Еще одна петля по комнате, и:
– Я вас сейчас познакомлю с этим заявлением. Но – должен предупредить: не разглашайте.
XIII
Обо всем могла догадываться, многое предвидеть, но чтоб Филимон Прокопьевич сочинил такое заявление, Дуня никогда и никому бы не поверила.
Заявление было вот какое:
«В город Минусинск в ГПУ начальнику самолично Гончарову от Филимона Прокопьевича Боровикова из Белой Елани Сагайской волости.
Заявленя:
Как я есть сознательный хрестьянин и в белых не пребывал, а так и по причине родителя мово, Прокопия Веденеевича, как сгибшего от белых карателей, и как не из миллионщиков, по такой причине заявлено делаю в ГПУ насчет Евдокеи Елизаровны Юсковой.
Про Евдокею Юскову заявляю, что она есть насквозь белая и самолично слышал обо всем, докладаю: – декабрь был 1919 года, в деревню Ошарову из Красноярска пришли множеством белые каратели, как генерал Ухоздвигов, а так и три брата Ухоздвигова, особливо самый злющий охфицер Гаврила Ухоздвигов, а с ним была полюбовница Евдокея Юскова самолично.
Меня заарестовали белые, как за родителя мово, который воевал за красных, и вели по деревне исказнить. Тута встретила меня с Гаврилой Ухоздвиговым Евдокея Юскова и обсказала, что как она землячка, так пущай покеля живет, да под мобилизацией будет. Меня замобилизовали в подводы. Из Ошаровой повез я на своих конях охфицера Ухоздвигова с полюбовницей Дунькой Юсковой. В Даурске произошел сговор ихний. Чтоб она ехала в Белую Елань доглядывать за приисками. Охфицер Ухоздвигов пригрозил мне смертной казнью, а Дунька Юскова ехала в моей кошевке с левольвертом, ежли засопротивляюсь, убиенство ученить.
В Новоселовой Дунька Юскова при угрозе оружия заставила меня спать на одной кровати, чтоб я ее самолично охранял от мужика-скорняка, ну, а я, как не из блуда происхожу, всю ночь не спамши был и совращенья не было. А Евдокея утром так сказала: «Ежли ты, Филимон, донесешь красным на меня, тебя на куски изрежет сам Ухоздвигов, у которого, дескать, руки длинные». Ипеть я не убоялся, потому как природа наша наскрозь известна.
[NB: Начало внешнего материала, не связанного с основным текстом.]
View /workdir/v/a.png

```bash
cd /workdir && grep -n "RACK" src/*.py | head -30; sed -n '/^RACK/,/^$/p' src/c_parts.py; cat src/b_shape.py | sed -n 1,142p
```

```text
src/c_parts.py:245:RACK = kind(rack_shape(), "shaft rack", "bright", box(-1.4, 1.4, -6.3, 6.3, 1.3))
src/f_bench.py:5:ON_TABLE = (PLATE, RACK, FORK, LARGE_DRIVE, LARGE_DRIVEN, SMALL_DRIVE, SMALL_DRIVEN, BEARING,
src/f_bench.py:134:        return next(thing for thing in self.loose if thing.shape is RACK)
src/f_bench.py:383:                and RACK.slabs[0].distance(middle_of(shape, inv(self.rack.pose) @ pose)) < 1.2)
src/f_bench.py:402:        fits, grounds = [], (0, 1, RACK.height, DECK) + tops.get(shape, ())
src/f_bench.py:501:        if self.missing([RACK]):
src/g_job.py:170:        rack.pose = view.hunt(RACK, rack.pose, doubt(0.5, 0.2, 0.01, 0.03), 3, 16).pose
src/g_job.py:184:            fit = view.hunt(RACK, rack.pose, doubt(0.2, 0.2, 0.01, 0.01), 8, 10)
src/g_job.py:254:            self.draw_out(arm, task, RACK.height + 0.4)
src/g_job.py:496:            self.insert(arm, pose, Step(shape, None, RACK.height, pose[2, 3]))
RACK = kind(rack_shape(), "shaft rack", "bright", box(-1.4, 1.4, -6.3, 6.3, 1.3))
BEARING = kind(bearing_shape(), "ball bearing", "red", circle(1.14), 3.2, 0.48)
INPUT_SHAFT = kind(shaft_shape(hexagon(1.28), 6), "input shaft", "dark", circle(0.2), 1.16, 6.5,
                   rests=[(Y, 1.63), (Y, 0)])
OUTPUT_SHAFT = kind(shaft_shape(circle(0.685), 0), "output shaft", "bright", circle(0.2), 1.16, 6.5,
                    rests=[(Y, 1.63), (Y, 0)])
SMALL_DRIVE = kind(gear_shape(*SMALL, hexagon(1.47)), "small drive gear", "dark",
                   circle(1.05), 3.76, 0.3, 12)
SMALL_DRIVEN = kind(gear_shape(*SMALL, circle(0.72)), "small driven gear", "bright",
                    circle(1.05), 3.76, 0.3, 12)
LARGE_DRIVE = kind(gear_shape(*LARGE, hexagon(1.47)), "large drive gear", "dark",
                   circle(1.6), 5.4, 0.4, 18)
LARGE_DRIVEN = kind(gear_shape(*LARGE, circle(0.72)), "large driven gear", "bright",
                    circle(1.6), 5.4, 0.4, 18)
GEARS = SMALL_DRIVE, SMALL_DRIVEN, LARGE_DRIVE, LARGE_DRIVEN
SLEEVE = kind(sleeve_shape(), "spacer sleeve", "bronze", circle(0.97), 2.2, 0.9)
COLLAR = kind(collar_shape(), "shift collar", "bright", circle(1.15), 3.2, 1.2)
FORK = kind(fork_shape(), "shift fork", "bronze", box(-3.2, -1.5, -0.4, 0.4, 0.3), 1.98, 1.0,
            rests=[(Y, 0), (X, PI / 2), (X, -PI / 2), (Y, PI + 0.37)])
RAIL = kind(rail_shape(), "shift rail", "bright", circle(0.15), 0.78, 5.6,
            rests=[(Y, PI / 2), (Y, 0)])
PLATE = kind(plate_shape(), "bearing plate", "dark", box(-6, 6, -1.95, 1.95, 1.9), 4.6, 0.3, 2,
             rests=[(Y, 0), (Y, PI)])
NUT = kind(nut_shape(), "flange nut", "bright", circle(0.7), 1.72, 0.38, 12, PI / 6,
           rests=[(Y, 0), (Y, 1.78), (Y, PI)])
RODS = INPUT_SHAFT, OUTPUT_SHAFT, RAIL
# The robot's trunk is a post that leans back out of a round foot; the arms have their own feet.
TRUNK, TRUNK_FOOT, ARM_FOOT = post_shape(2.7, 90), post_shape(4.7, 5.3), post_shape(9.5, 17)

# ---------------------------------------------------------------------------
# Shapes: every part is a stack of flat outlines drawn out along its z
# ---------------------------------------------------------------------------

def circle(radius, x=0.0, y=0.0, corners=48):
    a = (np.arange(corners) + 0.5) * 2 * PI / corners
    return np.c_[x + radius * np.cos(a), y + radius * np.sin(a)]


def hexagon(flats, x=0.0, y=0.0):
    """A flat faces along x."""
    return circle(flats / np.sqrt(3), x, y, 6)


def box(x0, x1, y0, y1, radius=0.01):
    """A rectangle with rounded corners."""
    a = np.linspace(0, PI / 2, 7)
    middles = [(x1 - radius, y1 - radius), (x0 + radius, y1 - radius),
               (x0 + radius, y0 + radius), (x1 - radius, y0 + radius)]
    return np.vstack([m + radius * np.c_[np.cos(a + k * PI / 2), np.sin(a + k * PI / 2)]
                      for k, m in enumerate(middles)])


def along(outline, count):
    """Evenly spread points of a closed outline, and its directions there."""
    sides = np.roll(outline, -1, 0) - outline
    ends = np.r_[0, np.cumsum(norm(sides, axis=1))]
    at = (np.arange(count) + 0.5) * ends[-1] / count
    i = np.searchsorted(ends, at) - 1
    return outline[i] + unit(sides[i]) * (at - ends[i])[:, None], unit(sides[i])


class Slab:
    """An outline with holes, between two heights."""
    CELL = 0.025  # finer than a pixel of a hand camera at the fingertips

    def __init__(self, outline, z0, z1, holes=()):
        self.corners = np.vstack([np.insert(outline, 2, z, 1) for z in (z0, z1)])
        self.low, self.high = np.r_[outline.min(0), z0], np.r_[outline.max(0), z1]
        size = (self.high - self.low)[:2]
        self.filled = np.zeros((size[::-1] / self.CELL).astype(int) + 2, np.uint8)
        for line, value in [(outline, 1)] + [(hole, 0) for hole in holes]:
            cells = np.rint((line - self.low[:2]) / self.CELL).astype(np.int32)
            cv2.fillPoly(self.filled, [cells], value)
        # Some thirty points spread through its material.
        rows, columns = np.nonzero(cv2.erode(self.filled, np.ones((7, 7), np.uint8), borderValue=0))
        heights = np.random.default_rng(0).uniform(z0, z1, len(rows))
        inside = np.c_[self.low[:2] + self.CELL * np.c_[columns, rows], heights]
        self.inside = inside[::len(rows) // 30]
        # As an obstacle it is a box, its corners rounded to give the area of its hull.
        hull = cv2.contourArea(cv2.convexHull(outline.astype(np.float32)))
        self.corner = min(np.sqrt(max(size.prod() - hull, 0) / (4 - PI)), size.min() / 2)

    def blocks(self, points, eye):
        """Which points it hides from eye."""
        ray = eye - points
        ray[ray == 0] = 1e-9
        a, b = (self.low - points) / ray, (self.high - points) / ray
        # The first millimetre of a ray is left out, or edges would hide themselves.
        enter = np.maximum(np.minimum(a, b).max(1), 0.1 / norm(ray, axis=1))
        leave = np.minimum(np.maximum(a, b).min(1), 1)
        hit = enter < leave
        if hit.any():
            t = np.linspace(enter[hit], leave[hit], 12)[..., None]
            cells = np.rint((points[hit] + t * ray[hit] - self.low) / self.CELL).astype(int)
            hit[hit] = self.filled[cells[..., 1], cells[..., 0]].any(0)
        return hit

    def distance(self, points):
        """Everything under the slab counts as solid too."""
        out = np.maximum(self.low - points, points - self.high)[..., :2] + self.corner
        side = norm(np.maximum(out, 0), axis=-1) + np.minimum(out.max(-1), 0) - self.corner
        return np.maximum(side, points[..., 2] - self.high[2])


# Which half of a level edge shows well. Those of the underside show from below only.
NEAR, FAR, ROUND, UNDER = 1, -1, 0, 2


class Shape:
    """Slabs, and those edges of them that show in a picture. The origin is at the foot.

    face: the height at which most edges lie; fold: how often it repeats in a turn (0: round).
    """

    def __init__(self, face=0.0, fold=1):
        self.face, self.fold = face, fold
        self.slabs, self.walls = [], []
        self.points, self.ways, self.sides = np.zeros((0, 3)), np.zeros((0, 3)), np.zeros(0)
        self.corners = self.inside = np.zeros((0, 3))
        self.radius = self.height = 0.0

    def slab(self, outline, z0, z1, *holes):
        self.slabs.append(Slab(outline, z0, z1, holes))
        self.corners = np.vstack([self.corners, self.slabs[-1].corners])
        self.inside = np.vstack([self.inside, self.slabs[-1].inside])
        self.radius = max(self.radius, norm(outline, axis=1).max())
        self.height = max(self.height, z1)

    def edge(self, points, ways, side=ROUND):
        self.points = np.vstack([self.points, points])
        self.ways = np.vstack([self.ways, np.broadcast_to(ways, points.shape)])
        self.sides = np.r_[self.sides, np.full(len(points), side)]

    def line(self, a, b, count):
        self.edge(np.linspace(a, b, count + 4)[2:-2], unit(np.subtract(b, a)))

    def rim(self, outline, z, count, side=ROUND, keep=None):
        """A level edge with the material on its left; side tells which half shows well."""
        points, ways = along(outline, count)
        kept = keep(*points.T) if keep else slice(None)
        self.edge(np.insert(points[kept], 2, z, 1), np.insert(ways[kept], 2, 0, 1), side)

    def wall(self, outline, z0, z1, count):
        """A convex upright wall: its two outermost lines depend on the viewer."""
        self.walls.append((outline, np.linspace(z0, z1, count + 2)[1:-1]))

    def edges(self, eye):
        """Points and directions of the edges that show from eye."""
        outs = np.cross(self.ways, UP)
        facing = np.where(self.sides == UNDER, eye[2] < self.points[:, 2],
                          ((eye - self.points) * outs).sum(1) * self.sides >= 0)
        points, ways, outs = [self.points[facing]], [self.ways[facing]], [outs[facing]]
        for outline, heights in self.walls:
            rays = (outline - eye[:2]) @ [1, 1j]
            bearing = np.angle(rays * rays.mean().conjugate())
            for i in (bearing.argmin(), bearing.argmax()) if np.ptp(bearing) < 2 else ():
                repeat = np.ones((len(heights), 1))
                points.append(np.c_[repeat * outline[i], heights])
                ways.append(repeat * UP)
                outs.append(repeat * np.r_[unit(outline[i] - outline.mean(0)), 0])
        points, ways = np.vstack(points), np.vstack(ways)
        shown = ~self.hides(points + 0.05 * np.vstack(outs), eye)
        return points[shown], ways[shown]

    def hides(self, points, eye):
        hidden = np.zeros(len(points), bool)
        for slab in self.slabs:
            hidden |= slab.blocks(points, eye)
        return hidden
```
Приехамши в Белую Елань, Евдокея Юскова поселилась у меня, а в тайне ездила на свиданку с Гаврилой Ухоздвиговым и потома была в банде для стребленья Советской власти. Ишшо было такое, как Евдокея подбивала меня пошуровать на пепелище Юсковых, да пепелище обшуровали сами власти и там нашли золото. С банды Евдокея возвернулась ипеть ко мне в дом, всячески грозила Ухоздвиговым, который собирал новую банду из казаков. Допреж, когда была секлетаршсй в Совете, Дунька срамно себя держала, как она есть шлюха и про то вся тайга знает. Как за то самое ее подстрелили и потома повезли в больницу – меня дома не было. Ишшо была угроза Евдокеи Юсковой сознательному хрестьянину Маркелу Зуеву. А по какой причине Дунька угрожала, поясняю: для банды надо было собрать деньги, а так и коней казакам. А у Маркела Зуева были кони, да и так справно жил, но на банду рубля не дал. При новой власти Маркел Зуев на ноги поднялся.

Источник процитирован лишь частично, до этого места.